Когда он дошел до угла загородки, он пригнулся и стал пролезать в небольшой пролом, который был здесь давно.
Там, за кустами малины, он, согнувшись, стал подходить к ульям. Наконец, он остановился и начал прицеливаться. Руки у него дрожали, и, чтобы вернее целить, он положил дуло на ветку дикой яблоньки, которая росла тут же.
Там на одной из колод он ясно различал черную птицу, которая сидела под самым навесиком и крепко долбила улей.
Раздался выстрел и дым облаком охватил малиновые кусты. Дед видел все-таки, как дятел взмахнул крыльями и торопливо полетел к лесу.
— Эх, далеко стрелял, — сказал старик, вылезая из-за кустов. — Ну, да хоть попугал хорошенько. В другой раз не сунется. — Прислонив ружье к яблоне, он достал из кармана сетку, надел ее на голову и стал подходить к ульям.
— Небось теперь сердятся, — бормотал он себе под нос. — Да и дымом от меня пахнет. Как бы не налетела которая-нибудь, не разобрав дела.
Не спеша подошел он к улью, на котором он видел дятла.
Улей гудел внутри тревожным гулом как-то особенно громко, но странно было то, что пчелы не летали вокруг него, как этого ожидал дед. Точно пчелы не хотели вылетать наружу.
— Что за оказия, — подумал старик и зашел с другой стороны, чтобы посмотреть на леток.
Тут все объяснилось.
Леток был заткнут комком мха, так что пчелам не было ходу.
— Ишь, ты, шельмец. Это он до меду добирался. А леток заткнул, чтоб, стало быть, не мешали ему. Ну и хитер, шельма, нечего сказать.

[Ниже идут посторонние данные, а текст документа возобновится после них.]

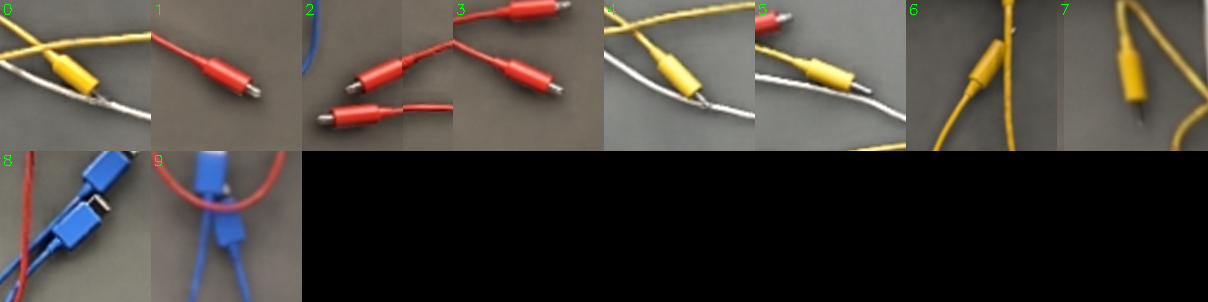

Старик ходил вокруг улья и качал своей кудрявой головой. С задней стороны улья он внимательно разглядел порядочную долбленую ямку, которую успел сделать дятел. Старик потрогал ямку пальцами, пригладил зазубринку и занозы.
— Ш-шельма! — бормотал он, улыбаясь, — знает, ведь, где к меду поближе. Словно как понимает дело. Ну, да уж придется тебя хорошенько отвадить. Ничего не поделаешь. А то эдак ты покою не дашь!
Константин постоял еще, подумал.
Потом он снял сетку, картуз и стал кланяться на все четыре стороны. Потом забормотал такой набор слов, в котором вряд ли кто мог бы доискаться какого-нибудь смысла. Для него они, впрочем, имели важное значение. Он со строгим лицом обошел вокруг улья, повторяя старинные заклинания, которые должны быть известны всякому хорошему пчеловоду. Эти заклинания и обход улья он повторил три раза, еще раз поклонился на запад, восток, север и юг и надел шапку, а сетку сунул за пазуху.
Пчелы за это время как будто немного поуспокоились, и жужжание внутри улья стало затихать.
Дед зашел сзади, изогнулся, протянул руку, вытащил из летка комок мха и спрятал его в рукав.
Потом он пошел потихоньку к тому месту, где было ружье. Через некоторое время из улья начали вылетать пчелы. Большинство их полетело прямо на луг, но некоторые стали кружиться вокруг улья, осматривая окрестность.
Одна влетела в седую бороду деда и визжа запуталась в ее волосах.
— Глупая, — сказал дед. — Аль не спознала хозяина?
Он осторожно взял ее за спинку, выпутал из волос и ласково посадил ее на цветок красного мака, который был посеян здесь целою грядкою…
XVII
ДЕТИ УЧАТСЯ
Птенцы пестрых дятлов уже выросли почти со взрослую птицу. Теперь они уже сами выучились находить себе корм и ловко лазили по стволам не хуже взрослых. Но они все еще держались все вместе целым выводком и не любили далеко улетать друг от друга. Стоило только им услышать громкий призывный крик матери, как все братья и сестры быстро слетались на ее крик, и тот, кто являлся скорее всех, находил задумчивого усатого дровосека или другого жука возле самого клюва Черной Шапочки.